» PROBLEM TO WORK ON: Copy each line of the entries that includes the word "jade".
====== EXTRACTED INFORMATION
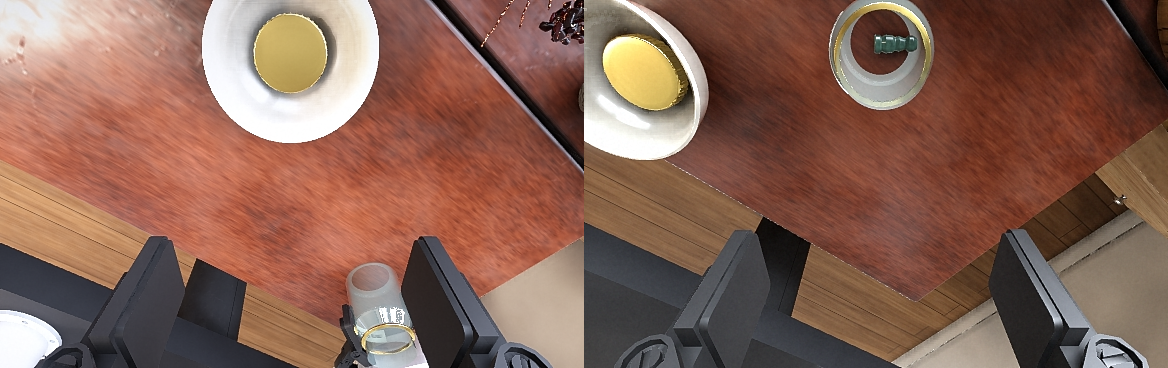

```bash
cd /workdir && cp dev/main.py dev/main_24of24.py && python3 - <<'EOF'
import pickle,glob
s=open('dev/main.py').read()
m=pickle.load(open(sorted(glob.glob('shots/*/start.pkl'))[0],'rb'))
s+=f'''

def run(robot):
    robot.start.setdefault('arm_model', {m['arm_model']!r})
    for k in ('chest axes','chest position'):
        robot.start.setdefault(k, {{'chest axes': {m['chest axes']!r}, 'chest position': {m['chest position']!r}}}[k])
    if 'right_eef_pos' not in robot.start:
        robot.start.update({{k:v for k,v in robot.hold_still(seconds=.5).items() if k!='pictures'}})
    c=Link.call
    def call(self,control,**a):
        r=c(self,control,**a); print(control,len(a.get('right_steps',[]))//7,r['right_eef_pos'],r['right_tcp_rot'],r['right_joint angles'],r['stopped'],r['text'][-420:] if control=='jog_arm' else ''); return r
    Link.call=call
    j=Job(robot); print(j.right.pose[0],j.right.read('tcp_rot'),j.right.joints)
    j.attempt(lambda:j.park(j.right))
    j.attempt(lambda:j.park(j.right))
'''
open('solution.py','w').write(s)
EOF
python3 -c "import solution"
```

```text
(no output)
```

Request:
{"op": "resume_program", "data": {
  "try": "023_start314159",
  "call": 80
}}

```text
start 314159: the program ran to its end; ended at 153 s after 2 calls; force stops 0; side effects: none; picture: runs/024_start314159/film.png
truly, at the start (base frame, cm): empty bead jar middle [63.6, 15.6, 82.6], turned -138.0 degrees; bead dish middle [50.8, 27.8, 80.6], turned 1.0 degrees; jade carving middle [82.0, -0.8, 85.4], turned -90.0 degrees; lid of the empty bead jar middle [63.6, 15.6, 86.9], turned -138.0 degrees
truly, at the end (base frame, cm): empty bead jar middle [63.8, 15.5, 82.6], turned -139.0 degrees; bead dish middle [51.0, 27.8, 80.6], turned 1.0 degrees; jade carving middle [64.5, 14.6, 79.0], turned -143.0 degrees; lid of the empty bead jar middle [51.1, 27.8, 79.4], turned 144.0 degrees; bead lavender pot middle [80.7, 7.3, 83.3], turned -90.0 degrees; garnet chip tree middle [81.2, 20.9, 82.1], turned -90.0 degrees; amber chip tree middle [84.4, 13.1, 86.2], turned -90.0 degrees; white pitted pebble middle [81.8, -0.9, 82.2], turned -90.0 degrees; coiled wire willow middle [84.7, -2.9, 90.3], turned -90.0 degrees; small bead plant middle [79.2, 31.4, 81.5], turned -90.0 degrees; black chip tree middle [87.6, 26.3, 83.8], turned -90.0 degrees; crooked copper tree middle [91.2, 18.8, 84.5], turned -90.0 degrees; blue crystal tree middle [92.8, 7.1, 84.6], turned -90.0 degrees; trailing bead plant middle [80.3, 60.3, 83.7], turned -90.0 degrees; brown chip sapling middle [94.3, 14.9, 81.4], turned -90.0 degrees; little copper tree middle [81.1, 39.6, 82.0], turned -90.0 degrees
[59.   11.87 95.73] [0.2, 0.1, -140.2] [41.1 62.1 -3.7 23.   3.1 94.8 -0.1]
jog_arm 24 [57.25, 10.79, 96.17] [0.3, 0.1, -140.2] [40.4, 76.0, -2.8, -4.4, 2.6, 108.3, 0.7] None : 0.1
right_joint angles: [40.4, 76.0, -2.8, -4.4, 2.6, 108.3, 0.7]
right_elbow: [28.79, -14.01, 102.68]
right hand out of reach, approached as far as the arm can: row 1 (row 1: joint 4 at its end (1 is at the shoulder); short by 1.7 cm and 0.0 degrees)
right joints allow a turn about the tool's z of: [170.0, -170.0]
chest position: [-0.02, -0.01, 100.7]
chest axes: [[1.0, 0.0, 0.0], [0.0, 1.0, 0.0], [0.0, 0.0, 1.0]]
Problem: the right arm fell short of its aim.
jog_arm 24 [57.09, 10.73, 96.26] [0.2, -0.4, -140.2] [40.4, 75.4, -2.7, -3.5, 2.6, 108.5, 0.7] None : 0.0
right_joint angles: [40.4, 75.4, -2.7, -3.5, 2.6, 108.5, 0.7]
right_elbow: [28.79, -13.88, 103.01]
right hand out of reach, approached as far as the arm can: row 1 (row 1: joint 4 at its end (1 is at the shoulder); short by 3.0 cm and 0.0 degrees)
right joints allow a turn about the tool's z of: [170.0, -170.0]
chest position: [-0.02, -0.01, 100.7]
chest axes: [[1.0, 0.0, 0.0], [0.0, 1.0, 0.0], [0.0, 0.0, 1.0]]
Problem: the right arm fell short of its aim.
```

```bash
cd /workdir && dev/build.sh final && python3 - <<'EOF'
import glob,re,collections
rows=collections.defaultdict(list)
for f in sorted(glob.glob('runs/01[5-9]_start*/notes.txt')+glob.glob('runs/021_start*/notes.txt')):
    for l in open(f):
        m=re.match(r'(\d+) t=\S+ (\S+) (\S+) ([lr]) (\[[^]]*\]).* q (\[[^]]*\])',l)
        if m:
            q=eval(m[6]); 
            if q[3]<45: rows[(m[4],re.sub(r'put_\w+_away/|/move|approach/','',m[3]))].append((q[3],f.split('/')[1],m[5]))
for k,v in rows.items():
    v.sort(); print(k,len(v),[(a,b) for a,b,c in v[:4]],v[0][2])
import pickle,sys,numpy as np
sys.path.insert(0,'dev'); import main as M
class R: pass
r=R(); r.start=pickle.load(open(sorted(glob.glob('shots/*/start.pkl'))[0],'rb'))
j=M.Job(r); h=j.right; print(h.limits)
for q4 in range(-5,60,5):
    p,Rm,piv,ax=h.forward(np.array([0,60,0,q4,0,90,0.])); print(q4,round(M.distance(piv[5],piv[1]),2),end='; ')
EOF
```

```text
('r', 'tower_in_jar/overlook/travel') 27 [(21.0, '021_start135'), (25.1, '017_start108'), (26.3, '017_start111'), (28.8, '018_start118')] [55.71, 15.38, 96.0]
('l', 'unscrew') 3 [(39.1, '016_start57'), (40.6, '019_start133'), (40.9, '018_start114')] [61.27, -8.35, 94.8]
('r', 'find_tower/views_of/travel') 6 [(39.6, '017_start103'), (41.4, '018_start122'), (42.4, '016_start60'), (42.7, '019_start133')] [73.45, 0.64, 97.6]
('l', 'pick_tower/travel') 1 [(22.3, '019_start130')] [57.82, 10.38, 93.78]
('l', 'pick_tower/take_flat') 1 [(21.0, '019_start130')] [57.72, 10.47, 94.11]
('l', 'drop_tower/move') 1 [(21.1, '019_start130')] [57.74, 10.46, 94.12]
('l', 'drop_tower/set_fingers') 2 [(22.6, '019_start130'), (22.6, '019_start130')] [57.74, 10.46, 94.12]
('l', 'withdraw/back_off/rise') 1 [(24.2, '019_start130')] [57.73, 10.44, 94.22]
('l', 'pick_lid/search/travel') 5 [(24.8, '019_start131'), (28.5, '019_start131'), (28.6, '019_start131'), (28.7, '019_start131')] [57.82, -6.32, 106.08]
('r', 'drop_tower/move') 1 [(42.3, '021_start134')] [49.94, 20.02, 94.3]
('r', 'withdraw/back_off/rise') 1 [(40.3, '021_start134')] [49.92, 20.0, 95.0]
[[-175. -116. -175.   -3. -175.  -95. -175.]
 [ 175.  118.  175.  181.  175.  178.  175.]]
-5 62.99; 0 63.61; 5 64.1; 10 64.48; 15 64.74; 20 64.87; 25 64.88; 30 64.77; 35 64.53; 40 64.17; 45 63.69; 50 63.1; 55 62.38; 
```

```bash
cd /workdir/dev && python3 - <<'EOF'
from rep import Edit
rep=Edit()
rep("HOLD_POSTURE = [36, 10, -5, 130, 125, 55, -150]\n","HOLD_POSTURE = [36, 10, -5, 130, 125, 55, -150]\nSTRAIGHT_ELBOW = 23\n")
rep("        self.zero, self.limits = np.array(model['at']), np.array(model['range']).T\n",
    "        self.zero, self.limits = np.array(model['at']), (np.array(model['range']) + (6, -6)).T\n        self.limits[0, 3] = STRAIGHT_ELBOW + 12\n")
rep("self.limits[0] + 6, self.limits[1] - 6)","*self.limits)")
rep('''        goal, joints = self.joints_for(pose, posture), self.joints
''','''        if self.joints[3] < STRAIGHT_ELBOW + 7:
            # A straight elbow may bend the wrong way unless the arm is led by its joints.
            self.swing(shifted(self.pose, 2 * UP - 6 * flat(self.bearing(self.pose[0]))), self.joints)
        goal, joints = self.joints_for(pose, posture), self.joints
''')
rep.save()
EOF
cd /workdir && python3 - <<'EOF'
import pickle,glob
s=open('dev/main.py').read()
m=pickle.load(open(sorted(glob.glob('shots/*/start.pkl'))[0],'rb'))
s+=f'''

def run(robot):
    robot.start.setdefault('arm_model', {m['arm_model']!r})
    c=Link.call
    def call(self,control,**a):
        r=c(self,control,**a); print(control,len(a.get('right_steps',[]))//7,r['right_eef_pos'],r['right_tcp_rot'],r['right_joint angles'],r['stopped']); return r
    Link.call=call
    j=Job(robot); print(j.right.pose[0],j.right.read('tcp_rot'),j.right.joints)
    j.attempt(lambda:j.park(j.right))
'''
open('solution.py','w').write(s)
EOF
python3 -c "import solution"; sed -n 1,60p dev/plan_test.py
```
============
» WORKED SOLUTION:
truly, at the start (base frame, cm): empty bead jar middle [63.6, 15.6, 82.6], turned -138.0 degrees; bead dish middle [50.8, 27.8, 80.6], turned 1.0 degrees; jade carving middle [82.0, -0.8, 85.4], turned -90.0 degrees; lid of the empty bead jar middle [63.6, 15.6, 86.9], turned -138.0 degrees
truly, at the end (base frame, cm): empty bead jar middle [63.8, 15.5, 82.6], turned -139.0 degrees; bead dish middle [51.0, 27.8, 80.6], turned 1.0 degrees; jade carving middle [64.5, 14.6, 79.0], turned -143.0 degrees; lid of the empty bead jar middle [51.1, 27.8, 79.4], turned 144.0 degrees; bead lavender pot middle [80.7, 7.3, 83.3], turned -90.0 degrees; garnet chip tree middle [81.2, 20.9, 82.1], turned -90.0 degrees; amber chip tree middle [84.4, 13.1, 86.2], turned -90.0 degrees; white pitted pebble middle [81.8, -0.9, 82.2], turned -90.0 degrees; coiled wire willow middle [84.7, -2.9, 90.3], turned -90.0 degrees; small bead plant middle [79.2, 31.4, 81.5], turned -90.0 degrees; black chip tree middle [87.6, 26.3, 83.8], turned -90.0 degrees; crooked copper tree middle [91.2, 18.8, 84.5], turned -90.0 degrees; blue crystal tree middle [92.8, 7.1, 84.6], turned -90.0 degrees; trailing bead plant middle [80.3, 60.3, 83.7], turned -90.0 degrees; brown chip sapling middle [94.3, 14.9, 81.4], turned -90.0 degrees; little copper tree middle [81.1, 39.6, 82.0], turned -90.0 degrees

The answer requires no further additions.